You’re on the money on this one. Unusual events are common; particular unusual events are particularly unusual. If we consider how many people aren’t found, aren’t saved, or aren’t rescued, it would take some hefty explanation to tell us why all those poor slobs died when such powerful psychic phenomena are out there.

We all have dreams and feelings that could be interpreted as prescient after the fact. Here a very common occurance coincided with a big stroke of fortune. The situation, then, is indistinguishable from chance and Occam’s Razor does the rest.

To show us a psychic phenemona, we need something we can distinguish from chance, and isolated, unlikely events don’t fit the bill.

The girl is in the hospital, in bad shape.

She went missing on the 2nd, and the dream came on the night of the 10/11th. This isn’t the best working of a psychic event.

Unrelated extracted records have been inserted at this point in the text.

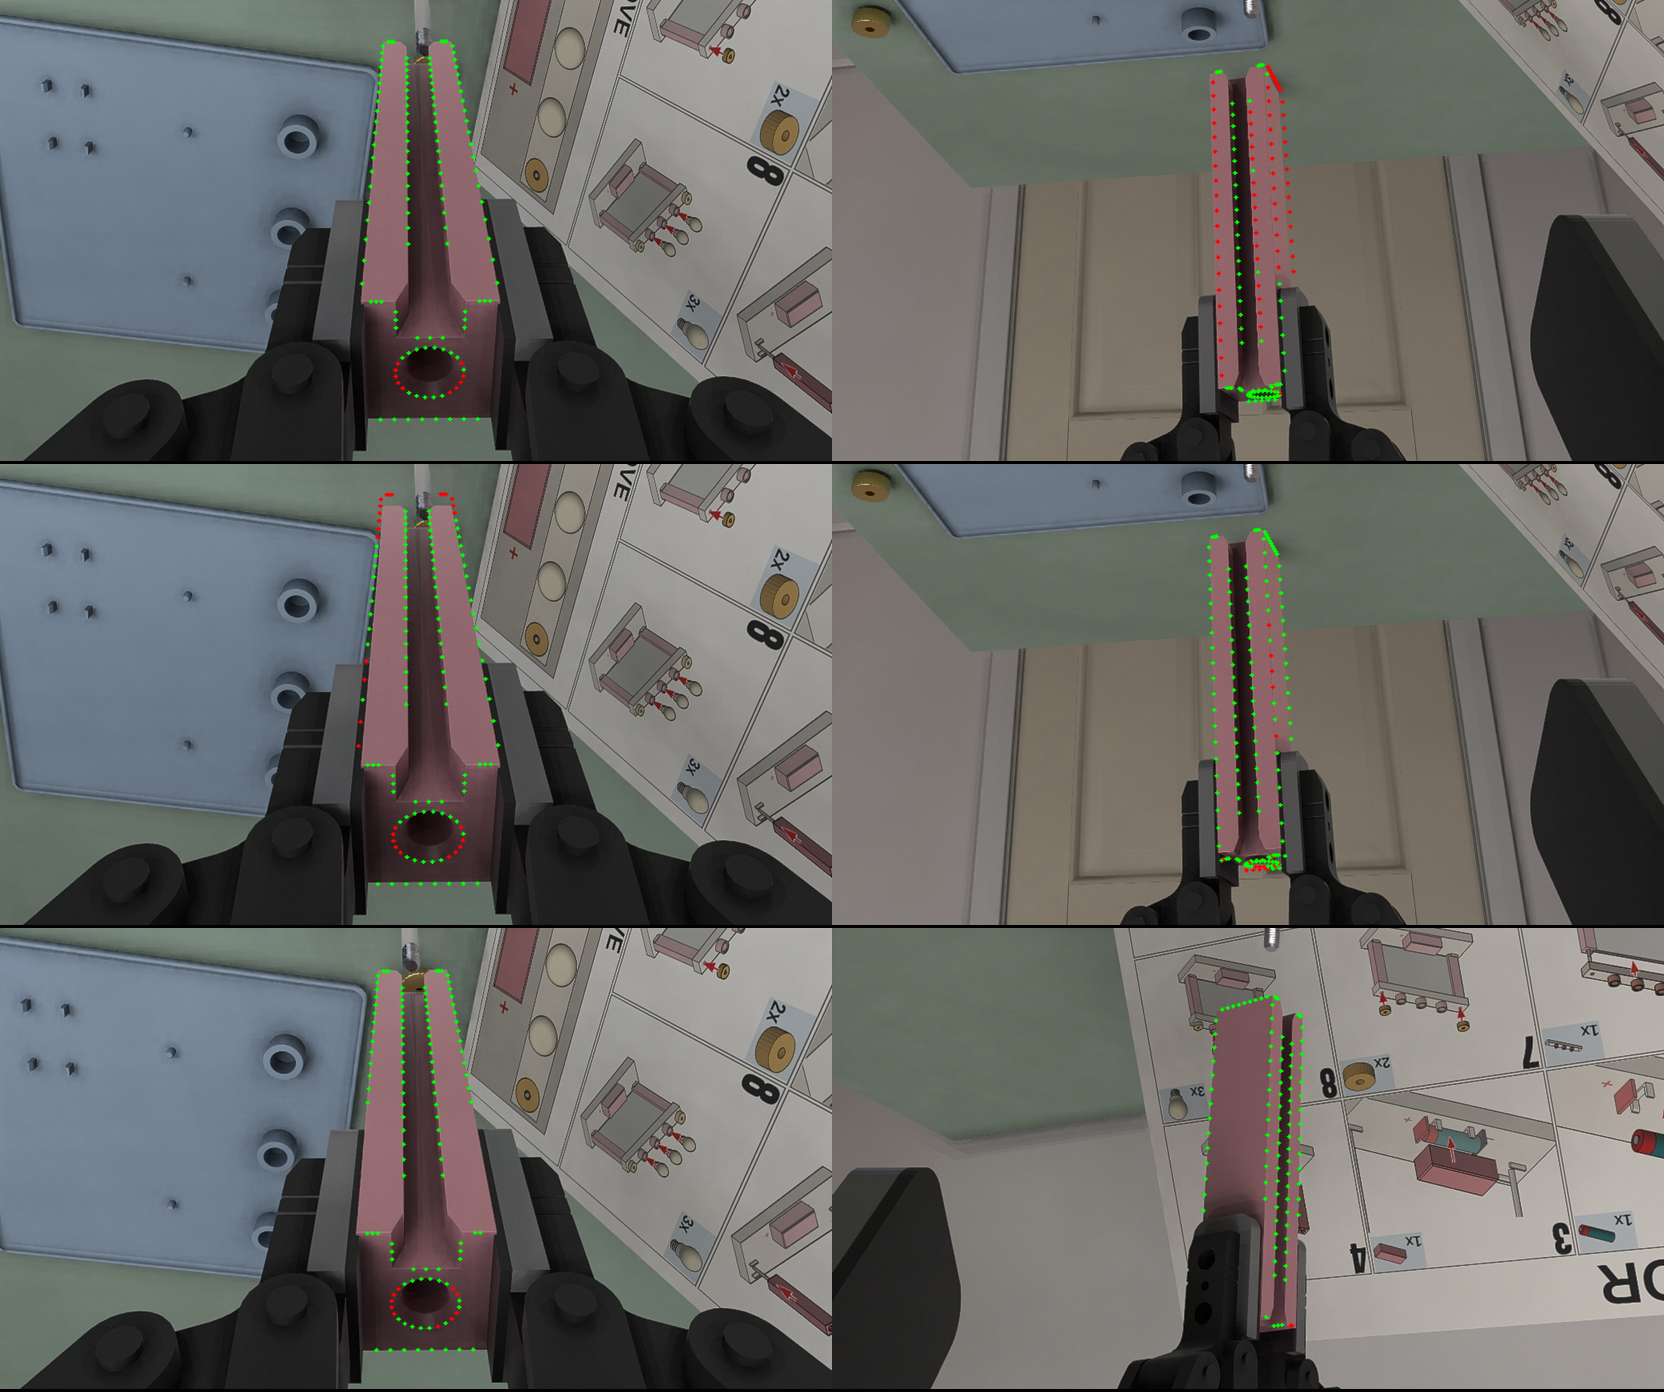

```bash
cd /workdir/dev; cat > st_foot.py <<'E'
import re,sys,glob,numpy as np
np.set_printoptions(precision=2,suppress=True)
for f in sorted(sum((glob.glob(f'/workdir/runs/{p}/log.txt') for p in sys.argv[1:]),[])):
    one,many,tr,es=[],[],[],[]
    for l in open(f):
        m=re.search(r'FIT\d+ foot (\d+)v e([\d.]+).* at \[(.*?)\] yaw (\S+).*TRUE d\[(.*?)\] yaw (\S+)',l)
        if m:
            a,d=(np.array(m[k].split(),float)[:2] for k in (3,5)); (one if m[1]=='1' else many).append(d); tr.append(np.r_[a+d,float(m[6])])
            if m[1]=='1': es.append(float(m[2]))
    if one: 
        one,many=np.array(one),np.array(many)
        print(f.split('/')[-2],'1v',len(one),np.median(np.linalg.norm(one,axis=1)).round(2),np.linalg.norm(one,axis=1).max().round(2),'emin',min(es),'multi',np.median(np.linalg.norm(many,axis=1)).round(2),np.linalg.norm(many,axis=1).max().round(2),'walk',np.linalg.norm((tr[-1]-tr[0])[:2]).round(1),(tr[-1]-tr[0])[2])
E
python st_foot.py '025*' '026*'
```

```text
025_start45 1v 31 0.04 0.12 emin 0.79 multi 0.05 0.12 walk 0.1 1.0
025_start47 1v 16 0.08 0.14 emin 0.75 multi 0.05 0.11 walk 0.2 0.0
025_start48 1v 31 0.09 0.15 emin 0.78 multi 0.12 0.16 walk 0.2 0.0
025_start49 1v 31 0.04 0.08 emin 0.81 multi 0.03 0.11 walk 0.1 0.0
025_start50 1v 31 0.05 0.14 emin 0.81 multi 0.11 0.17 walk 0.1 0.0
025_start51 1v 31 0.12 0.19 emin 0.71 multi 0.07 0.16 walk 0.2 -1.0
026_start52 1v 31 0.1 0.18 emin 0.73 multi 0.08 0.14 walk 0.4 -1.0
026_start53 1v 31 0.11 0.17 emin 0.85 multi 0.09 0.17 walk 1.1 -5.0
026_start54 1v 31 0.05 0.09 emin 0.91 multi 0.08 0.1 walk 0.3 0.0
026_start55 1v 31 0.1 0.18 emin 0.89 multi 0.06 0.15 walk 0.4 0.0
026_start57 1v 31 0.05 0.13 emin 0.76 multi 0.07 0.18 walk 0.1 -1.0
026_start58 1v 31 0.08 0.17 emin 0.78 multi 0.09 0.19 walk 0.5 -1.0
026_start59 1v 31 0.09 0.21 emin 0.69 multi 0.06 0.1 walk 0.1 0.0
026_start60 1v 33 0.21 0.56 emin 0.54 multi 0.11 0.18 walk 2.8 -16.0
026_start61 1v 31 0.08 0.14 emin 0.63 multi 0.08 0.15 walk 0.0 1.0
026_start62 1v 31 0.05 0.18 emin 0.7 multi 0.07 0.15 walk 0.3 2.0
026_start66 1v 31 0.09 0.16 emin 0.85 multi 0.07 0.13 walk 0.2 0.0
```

This woman clearly cared and hunted persistently, and covered this place that had been supposedly been covered before, but wasn’t that easy to see into. It’s not unlike finding your car keys the third time you go around the house looking for them–just a lot higher stakes.

Exactly and her dream, or at least the newspaper story, did not specify this particular woods. There are a great number of ‘wooded areas’ around Seattle. Did the dream tell her that her friend was in a car wreck and was still alive.

Oh and the ‘barely’ in the story is there to make the story more dramatic. She saw ‘something’. Looking closer she saw the car wreck.

There may be other details the the newspaper story is leaving out. Like maybe the friend saw skid marks on the road that went over the embankment and that’s why she stopped there. The newspaper story is not written from a skeptical point of view. The writer decided to present it as a case of psychic phenomenon and there is no looking at anything that may point to something else.